The European Dream is at its End
Gideon Rachman, Financial Times | May 19, 2010
The crisis in Europe represents not just a threat to continent’s economic union, but also could signal the downfall of the European “Idea” which includes international cooperation and an international legal order. ++ “If the European experiment begins to unravel – after more than 60 years of painstaking advances – then the ideas that Europe represents will also suffer severe damage. ++ Rival ideas – the primacy of power over law, the enduring supremacy of the nation state, authoritarianism – may gain ground instead.”





Thu, May 20th 2010, 16:55
Olaf Theiler, Political Scientist, German Armed Forces, Platinum Contributor (173)
My personal message for all real believers in the European Dream: Hope dies last.

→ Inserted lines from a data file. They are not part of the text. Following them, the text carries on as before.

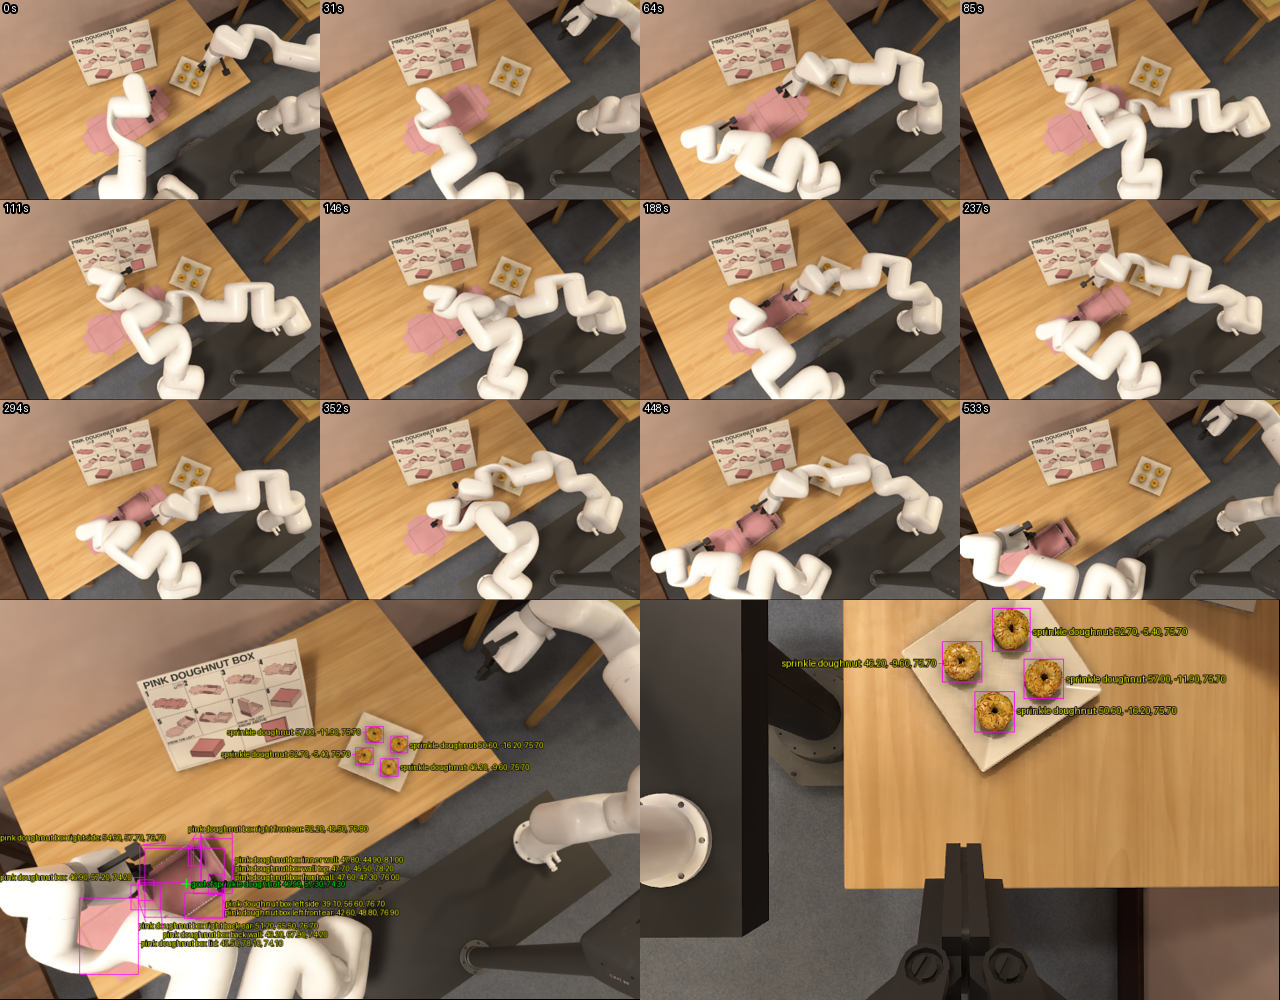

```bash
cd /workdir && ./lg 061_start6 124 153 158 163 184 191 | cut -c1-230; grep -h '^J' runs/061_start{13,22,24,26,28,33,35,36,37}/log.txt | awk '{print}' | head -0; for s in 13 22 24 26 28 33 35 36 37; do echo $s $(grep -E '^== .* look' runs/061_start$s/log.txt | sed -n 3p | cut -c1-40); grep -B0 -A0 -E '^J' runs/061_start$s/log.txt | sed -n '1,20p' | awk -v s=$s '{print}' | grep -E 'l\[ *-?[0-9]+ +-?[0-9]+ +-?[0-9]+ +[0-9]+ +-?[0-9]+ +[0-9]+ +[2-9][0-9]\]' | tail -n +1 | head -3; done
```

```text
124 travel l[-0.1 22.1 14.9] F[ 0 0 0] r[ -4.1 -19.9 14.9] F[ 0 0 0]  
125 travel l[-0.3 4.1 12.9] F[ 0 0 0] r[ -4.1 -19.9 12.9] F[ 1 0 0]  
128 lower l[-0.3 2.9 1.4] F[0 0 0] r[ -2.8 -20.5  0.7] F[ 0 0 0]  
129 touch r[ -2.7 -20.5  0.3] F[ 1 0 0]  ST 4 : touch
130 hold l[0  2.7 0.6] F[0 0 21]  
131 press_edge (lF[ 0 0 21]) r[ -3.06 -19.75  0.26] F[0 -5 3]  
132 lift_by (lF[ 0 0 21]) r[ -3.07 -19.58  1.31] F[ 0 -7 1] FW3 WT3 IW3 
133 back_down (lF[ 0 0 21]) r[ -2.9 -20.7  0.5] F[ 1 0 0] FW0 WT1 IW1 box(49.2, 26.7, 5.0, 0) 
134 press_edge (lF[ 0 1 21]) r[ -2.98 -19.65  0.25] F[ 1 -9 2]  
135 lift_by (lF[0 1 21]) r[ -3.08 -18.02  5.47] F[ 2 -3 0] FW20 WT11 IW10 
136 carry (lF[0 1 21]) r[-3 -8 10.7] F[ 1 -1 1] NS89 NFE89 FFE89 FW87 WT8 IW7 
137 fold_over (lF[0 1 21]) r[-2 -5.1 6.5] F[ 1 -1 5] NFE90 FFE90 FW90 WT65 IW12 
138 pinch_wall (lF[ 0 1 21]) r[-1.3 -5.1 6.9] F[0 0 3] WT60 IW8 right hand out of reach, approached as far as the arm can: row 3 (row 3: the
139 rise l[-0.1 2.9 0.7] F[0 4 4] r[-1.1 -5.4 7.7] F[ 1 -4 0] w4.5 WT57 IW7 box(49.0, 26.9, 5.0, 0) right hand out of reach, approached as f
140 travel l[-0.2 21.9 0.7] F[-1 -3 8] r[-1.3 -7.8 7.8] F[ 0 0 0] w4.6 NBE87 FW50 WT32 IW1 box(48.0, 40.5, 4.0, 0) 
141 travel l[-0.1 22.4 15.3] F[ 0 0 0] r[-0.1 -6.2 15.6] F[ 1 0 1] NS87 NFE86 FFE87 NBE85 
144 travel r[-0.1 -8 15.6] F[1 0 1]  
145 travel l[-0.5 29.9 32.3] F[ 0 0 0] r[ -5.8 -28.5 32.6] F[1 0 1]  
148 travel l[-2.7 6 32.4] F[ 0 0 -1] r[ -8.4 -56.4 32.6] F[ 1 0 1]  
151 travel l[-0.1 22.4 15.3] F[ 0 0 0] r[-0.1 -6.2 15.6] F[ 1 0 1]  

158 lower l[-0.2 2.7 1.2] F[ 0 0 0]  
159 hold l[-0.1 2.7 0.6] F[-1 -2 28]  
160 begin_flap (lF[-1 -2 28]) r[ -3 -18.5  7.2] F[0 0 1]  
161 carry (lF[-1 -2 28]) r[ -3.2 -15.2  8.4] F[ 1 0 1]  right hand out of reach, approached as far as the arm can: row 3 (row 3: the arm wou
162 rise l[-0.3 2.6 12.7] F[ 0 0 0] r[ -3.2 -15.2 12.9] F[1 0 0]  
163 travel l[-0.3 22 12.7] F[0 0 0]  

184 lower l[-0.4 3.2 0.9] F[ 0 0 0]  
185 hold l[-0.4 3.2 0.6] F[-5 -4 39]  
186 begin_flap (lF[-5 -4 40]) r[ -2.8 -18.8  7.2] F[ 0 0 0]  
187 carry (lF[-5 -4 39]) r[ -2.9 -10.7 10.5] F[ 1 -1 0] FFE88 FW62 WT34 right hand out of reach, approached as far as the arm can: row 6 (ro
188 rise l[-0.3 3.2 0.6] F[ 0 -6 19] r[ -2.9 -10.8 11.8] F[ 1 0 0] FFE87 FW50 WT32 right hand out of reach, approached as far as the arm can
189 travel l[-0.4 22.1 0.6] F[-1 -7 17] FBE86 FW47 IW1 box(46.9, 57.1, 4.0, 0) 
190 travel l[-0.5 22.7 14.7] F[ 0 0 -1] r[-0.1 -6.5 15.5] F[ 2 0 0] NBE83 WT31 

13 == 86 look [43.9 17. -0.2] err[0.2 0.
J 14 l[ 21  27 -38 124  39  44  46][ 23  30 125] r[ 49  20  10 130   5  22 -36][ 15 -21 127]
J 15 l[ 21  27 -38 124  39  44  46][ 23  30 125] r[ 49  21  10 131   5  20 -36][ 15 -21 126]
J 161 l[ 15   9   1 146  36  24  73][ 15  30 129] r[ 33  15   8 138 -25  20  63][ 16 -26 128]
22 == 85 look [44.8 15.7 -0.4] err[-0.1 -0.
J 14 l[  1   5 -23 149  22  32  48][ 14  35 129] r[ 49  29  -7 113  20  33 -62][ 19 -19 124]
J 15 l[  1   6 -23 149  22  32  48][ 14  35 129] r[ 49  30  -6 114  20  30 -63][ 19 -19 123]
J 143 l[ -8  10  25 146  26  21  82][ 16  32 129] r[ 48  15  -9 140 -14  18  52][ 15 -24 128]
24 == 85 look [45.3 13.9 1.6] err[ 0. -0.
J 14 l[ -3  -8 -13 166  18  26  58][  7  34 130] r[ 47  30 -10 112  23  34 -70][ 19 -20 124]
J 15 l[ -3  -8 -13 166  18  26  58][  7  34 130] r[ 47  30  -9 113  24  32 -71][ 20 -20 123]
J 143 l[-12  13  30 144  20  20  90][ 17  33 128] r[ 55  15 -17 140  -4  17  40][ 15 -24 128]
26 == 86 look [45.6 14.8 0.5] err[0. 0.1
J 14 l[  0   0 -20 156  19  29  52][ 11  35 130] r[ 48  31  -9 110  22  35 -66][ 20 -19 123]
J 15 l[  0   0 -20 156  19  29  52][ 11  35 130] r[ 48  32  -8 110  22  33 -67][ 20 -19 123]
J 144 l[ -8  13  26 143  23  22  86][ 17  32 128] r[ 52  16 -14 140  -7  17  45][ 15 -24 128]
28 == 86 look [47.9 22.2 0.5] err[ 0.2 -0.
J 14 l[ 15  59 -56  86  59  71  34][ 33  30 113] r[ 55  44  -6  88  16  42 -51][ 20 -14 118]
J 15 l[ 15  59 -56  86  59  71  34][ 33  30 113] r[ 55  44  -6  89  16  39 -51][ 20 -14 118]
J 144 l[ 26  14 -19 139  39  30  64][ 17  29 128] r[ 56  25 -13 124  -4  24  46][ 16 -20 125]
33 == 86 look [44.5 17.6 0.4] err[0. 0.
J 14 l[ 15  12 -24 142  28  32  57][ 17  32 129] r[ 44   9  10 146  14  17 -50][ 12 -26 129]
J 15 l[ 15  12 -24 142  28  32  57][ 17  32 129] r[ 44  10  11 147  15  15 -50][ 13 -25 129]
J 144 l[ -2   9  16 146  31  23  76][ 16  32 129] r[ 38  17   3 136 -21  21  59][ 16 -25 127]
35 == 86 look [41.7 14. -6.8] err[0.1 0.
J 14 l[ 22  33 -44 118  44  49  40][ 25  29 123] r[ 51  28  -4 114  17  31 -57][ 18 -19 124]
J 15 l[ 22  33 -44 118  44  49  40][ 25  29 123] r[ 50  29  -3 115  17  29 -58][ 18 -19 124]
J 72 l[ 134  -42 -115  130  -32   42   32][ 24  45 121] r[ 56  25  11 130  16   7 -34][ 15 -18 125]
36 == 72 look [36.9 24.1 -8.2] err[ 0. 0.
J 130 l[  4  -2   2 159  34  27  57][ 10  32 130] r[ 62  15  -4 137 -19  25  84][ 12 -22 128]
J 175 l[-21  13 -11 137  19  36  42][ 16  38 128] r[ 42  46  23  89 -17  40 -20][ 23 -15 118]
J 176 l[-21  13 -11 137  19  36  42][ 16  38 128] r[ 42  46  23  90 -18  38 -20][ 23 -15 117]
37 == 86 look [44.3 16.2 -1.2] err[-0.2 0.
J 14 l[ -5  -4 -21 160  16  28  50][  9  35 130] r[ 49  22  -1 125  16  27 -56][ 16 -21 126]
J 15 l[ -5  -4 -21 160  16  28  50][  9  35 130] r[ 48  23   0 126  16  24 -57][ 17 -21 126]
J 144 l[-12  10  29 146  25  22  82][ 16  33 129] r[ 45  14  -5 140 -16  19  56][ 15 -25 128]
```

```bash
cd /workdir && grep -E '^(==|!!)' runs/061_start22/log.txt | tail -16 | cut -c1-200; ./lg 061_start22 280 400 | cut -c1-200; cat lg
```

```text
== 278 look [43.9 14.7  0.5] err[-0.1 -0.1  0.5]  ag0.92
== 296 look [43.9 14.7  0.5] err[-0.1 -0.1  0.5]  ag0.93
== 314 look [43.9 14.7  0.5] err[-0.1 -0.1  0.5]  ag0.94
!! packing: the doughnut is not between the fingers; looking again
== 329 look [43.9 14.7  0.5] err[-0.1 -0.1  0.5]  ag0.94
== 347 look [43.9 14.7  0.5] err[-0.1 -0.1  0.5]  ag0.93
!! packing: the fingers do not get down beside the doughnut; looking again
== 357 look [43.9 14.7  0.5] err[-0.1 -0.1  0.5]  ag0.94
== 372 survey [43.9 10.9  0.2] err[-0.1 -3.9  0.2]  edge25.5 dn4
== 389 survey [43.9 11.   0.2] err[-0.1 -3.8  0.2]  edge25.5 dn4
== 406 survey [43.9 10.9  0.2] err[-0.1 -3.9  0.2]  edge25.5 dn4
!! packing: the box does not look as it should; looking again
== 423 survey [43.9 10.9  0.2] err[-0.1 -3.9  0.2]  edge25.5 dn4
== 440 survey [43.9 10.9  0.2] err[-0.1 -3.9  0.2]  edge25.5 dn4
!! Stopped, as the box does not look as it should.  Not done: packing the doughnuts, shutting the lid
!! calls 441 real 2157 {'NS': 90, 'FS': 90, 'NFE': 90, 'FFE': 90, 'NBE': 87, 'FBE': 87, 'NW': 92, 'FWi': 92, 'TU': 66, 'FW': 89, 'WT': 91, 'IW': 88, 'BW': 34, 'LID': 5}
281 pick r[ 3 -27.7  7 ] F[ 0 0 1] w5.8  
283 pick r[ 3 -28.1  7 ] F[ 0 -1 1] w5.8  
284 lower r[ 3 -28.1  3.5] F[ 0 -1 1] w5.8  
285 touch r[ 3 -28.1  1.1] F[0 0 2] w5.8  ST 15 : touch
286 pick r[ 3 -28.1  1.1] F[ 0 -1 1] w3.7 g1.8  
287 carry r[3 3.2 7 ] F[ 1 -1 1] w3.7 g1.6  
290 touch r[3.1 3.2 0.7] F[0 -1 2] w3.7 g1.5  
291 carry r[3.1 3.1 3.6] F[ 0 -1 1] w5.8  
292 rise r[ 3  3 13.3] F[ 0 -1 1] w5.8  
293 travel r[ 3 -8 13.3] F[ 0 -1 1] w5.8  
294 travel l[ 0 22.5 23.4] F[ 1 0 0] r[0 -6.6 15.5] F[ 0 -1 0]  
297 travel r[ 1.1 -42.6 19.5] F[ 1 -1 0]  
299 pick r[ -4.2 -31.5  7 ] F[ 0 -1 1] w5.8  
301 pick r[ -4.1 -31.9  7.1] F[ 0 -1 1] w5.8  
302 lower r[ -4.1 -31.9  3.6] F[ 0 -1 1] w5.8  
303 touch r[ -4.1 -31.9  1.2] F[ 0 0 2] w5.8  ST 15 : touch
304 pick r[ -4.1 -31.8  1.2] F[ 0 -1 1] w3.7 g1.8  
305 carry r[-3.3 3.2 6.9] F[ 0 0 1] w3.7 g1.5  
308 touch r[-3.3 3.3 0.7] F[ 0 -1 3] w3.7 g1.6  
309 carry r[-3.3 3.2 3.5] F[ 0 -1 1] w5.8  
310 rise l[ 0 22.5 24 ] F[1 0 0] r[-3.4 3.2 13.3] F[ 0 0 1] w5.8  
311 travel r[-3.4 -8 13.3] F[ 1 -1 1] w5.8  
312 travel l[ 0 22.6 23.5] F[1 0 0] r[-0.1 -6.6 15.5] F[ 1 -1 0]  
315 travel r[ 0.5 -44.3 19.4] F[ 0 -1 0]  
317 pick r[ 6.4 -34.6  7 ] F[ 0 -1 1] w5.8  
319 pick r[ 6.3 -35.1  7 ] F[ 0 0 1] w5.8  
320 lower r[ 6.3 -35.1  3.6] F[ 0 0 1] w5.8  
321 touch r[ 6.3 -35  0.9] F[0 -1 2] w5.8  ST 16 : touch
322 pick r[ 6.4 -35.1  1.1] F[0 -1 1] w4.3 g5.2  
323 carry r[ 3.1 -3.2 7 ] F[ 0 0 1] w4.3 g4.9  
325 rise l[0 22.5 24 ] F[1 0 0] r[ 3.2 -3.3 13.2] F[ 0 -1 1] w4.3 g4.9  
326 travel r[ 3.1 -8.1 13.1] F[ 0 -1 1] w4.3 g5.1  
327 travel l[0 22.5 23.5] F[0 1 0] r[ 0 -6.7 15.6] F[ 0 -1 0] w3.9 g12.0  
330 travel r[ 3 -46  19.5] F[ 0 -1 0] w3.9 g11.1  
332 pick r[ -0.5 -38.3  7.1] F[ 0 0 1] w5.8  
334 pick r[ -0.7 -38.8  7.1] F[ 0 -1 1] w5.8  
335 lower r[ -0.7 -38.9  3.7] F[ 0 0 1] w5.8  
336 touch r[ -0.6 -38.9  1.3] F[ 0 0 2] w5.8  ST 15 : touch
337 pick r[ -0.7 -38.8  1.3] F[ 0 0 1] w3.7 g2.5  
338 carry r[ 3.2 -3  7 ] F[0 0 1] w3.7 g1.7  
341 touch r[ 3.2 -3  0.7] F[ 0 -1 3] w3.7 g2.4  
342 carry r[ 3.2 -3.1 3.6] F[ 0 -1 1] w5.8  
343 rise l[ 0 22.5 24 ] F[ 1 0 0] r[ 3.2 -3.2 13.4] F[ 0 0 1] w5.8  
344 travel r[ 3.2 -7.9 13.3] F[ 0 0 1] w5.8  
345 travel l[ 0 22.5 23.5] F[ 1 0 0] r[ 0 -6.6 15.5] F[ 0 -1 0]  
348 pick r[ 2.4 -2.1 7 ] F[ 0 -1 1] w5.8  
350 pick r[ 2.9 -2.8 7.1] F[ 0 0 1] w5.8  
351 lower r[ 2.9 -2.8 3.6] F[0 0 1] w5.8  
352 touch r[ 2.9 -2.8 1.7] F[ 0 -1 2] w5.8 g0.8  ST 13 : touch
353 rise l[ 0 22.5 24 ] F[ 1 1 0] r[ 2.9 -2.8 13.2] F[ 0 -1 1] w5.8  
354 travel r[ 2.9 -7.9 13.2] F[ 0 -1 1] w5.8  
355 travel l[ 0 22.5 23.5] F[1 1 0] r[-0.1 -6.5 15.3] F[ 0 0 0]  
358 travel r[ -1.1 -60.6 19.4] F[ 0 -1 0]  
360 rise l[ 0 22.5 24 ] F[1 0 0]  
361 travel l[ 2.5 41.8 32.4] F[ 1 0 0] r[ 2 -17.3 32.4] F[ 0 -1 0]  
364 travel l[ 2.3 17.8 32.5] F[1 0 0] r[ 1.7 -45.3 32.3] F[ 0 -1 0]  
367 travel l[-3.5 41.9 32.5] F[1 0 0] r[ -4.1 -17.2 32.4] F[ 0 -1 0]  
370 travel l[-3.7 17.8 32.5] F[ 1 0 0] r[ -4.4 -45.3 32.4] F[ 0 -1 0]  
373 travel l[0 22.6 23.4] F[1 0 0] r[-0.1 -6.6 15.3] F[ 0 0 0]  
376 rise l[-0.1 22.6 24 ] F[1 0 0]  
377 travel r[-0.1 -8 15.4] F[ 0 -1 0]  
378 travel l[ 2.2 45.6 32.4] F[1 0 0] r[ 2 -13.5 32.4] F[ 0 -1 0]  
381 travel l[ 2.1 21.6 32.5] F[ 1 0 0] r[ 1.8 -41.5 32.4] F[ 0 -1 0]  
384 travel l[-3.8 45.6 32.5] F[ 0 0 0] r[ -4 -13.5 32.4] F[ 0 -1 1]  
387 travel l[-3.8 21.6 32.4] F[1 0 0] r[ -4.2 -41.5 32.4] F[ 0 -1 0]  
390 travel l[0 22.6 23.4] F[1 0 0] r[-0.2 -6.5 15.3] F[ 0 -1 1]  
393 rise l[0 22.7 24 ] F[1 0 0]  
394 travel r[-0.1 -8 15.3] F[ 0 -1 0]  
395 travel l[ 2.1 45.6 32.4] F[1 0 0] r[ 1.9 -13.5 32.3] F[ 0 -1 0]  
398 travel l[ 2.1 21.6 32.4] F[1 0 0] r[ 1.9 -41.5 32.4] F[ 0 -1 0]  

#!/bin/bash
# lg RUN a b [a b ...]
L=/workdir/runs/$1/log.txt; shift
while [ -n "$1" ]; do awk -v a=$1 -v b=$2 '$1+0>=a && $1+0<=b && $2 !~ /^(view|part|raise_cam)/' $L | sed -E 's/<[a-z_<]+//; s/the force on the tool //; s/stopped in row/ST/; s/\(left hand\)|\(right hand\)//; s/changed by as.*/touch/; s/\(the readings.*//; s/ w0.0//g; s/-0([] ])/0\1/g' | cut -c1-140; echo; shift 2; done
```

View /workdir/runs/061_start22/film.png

Or differently phrased: there is still hope that the dream will survive and even the Euro might survive his current crisis. Europe might still come out of this crisis stronger, more united and with a clearer vision of its own future.
Despite all national egoism, nations and societies in Europe can learn out of this mess. And the lesson would be:
1. We are all sitting in one boat, if we like it or not. And if this boat starts to take water, we all would do best to start to scoop as fast as we can.
2. No community can survive without some kind of solidarity, even if this means to dig into our own pockets and to find some money to share.
3. What the Euro currently experiences is a warning to all states worldwide that we can’t just go on like we have done before: Spending endlessly money in a way that our economy is not able to sustain. This is true for Greece, Portugal or Spain, for all the other Euro-States including Germany and France, but also for Britain or the U.S.
4. In a global economic crisis like this, a community like the Euro zone might be a safer place than a small economy, easily to be isolated and marginalized.